Essa é a mais potente bomba não nuclear jamais usada em combate", disse o porta-voz da Força Aérea, o coronel Pat Ryder.

Inicialmente, era destinada a intimidar o inimigo e limpar grandes áreas.

"Essa explosão foi a mais poderosa eu já vi em toda a minha vida. Enormes colunas de fogo tragaram toda a área", disse à AFP Esmail Shinwari, governador do distrito de Achin.

Uma fonte próxima dos insurgentes afegãos indicou à AFP, sem revelar a sua identidade, que os habitantes da região sentiram o solo tremer "como durante um terremoto", e alguns desmaiaram devido ao poder aéreo.

"As pessoas começaram a deixar a zona por medo de novos bombardeios", acrescentou.

No posto de fronteira de Torkham, entre o Paquistão e o Afeganistão, localizado várias dezenas de quilômetros do ponto de impacto, nenhum movimento incomum foi detectado.

Um porta-voz do Talibã, Zabihullah Mujahid, condenou em um comunicado o bombardeio dos americanos que "utilizam  o Afeganistão como um laboratório experimental", observando que eliminar Daesh era "o trabalho dos afegãos".

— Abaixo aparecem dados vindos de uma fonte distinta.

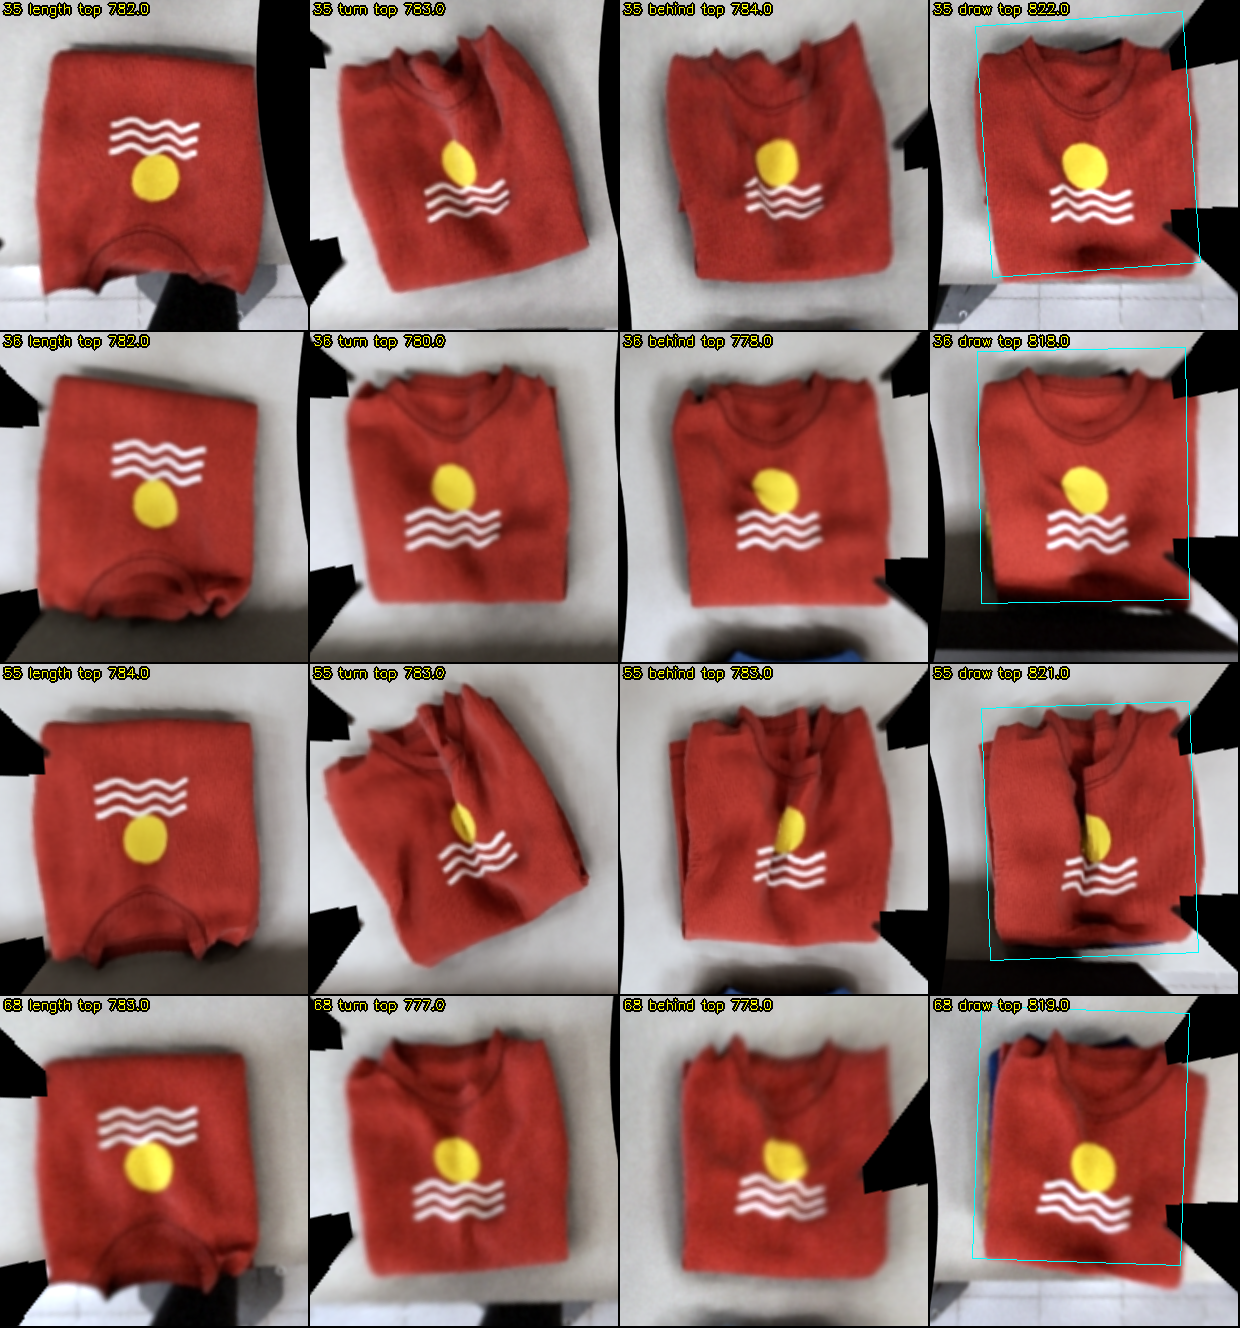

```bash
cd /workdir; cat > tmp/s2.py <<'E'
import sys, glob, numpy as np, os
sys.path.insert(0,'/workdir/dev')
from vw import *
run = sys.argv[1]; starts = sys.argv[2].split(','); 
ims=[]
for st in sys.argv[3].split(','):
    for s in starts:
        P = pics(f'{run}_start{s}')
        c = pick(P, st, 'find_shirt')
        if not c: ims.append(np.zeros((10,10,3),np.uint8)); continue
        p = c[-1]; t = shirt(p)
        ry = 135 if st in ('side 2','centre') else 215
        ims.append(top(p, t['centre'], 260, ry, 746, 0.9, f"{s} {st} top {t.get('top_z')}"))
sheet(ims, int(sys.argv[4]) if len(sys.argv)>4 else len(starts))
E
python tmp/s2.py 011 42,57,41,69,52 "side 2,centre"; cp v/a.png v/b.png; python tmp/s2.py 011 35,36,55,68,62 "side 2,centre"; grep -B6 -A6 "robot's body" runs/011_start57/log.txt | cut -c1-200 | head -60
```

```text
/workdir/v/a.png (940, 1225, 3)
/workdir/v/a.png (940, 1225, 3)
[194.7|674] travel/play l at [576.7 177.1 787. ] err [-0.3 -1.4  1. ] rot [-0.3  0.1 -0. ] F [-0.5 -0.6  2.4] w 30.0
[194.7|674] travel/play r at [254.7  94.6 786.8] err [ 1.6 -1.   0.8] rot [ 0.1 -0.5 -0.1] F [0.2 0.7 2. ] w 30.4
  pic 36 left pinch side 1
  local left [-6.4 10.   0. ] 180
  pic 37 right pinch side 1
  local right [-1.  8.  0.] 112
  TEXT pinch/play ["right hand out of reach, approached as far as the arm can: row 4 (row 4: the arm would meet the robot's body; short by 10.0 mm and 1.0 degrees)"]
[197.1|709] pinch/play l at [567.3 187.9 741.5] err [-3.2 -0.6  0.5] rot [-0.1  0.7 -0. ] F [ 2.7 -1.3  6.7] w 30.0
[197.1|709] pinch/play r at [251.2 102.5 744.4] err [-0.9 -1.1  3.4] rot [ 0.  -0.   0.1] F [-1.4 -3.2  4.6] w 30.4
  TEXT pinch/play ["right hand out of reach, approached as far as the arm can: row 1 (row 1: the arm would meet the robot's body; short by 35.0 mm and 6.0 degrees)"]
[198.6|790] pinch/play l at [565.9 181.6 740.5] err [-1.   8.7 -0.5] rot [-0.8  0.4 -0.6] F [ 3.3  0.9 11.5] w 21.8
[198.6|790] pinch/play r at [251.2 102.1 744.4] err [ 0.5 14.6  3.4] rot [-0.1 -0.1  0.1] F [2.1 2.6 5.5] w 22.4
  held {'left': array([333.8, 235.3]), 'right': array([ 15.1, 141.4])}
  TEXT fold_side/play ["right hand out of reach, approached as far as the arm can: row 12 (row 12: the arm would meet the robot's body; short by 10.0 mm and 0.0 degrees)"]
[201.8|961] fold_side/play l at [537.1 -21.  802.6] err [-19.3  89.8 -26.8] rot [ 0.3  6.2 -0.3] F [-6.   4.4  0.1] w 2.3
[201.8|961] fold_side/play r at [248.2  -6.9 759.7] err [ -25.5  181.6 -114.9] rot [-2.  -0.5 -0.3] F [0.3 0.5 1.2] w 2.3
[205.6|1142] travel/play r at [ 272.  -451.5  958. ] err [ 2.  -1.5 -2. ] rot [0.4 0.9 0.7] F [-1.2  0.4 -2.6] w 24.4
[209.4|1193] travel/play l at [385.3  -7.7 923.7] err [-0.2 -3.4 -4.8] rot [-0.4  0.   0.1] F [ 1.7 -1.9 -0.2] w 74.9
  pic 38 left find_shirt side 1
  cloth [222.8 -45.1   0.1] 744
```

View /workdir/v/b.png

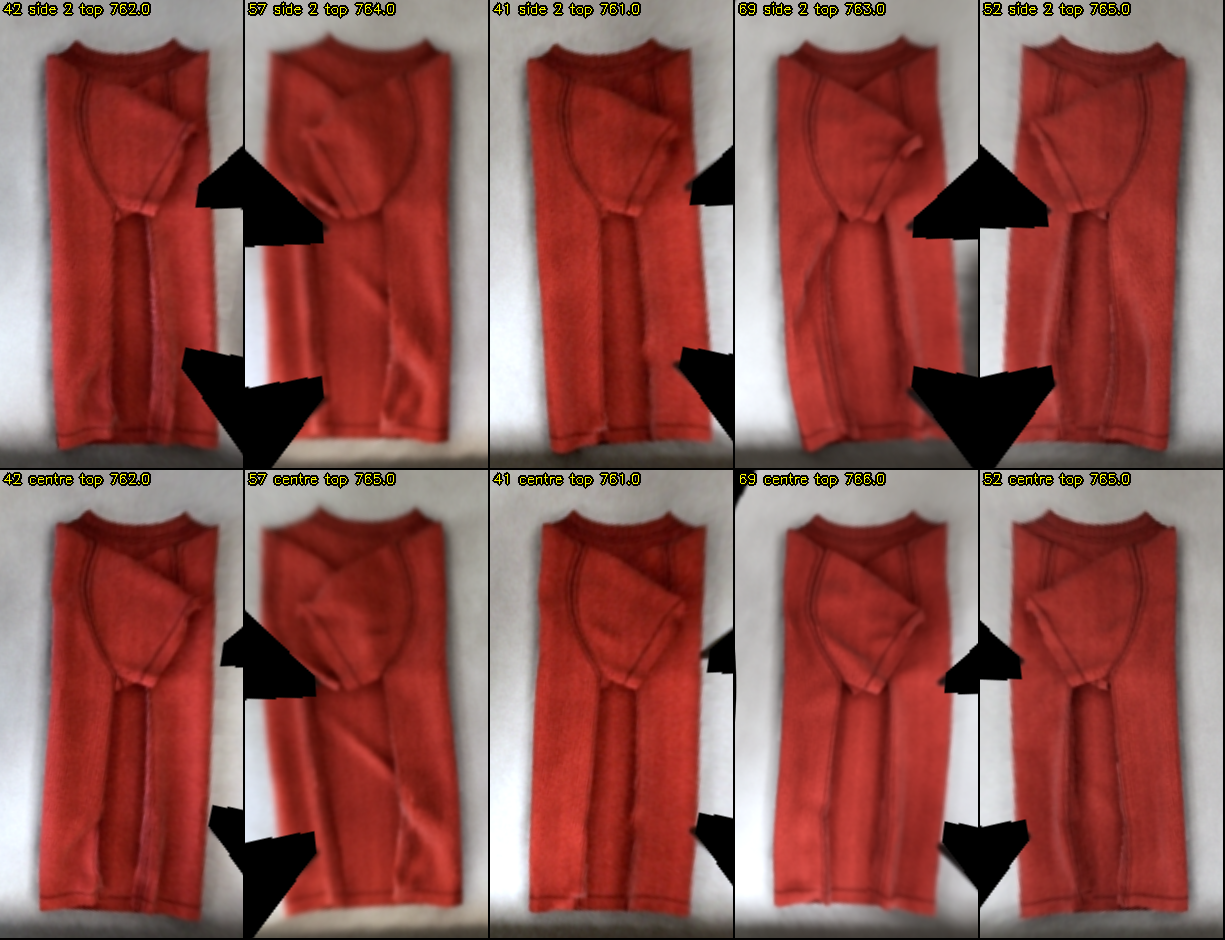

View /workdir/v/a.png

O ataque teve um impacto sobre os mercados. Os pregões asiáticos abriram em queda após as perdas em Wall Street no dia anterior.

Também aumentou os temores dos investidores, já preocupados com a situação na Síria e Coreia do Norte, bem como as eleições presidenciais francesas.

Este bombardeio acontece uma semana após o ataque dos Estados Unidos contra uma base aérea do regime sírio e no mesmo dia que o presidente Donald Trump advertiu que seu país iria "lidar com o problema" norte-coreano.

Militares da Otan estimam que no início de 2016 o EI treinava cerca de 3.000 combatentes no Afeganistão, embora esse número atualmente deva ser menor, entre 600 e 800 homens armados.

Os Estados Unidos deslocaram 8.400 soldados para o Afeganistão, que formam, assessoram e apoiam as forças nacionais em seus combates contra os talibãs e o EI.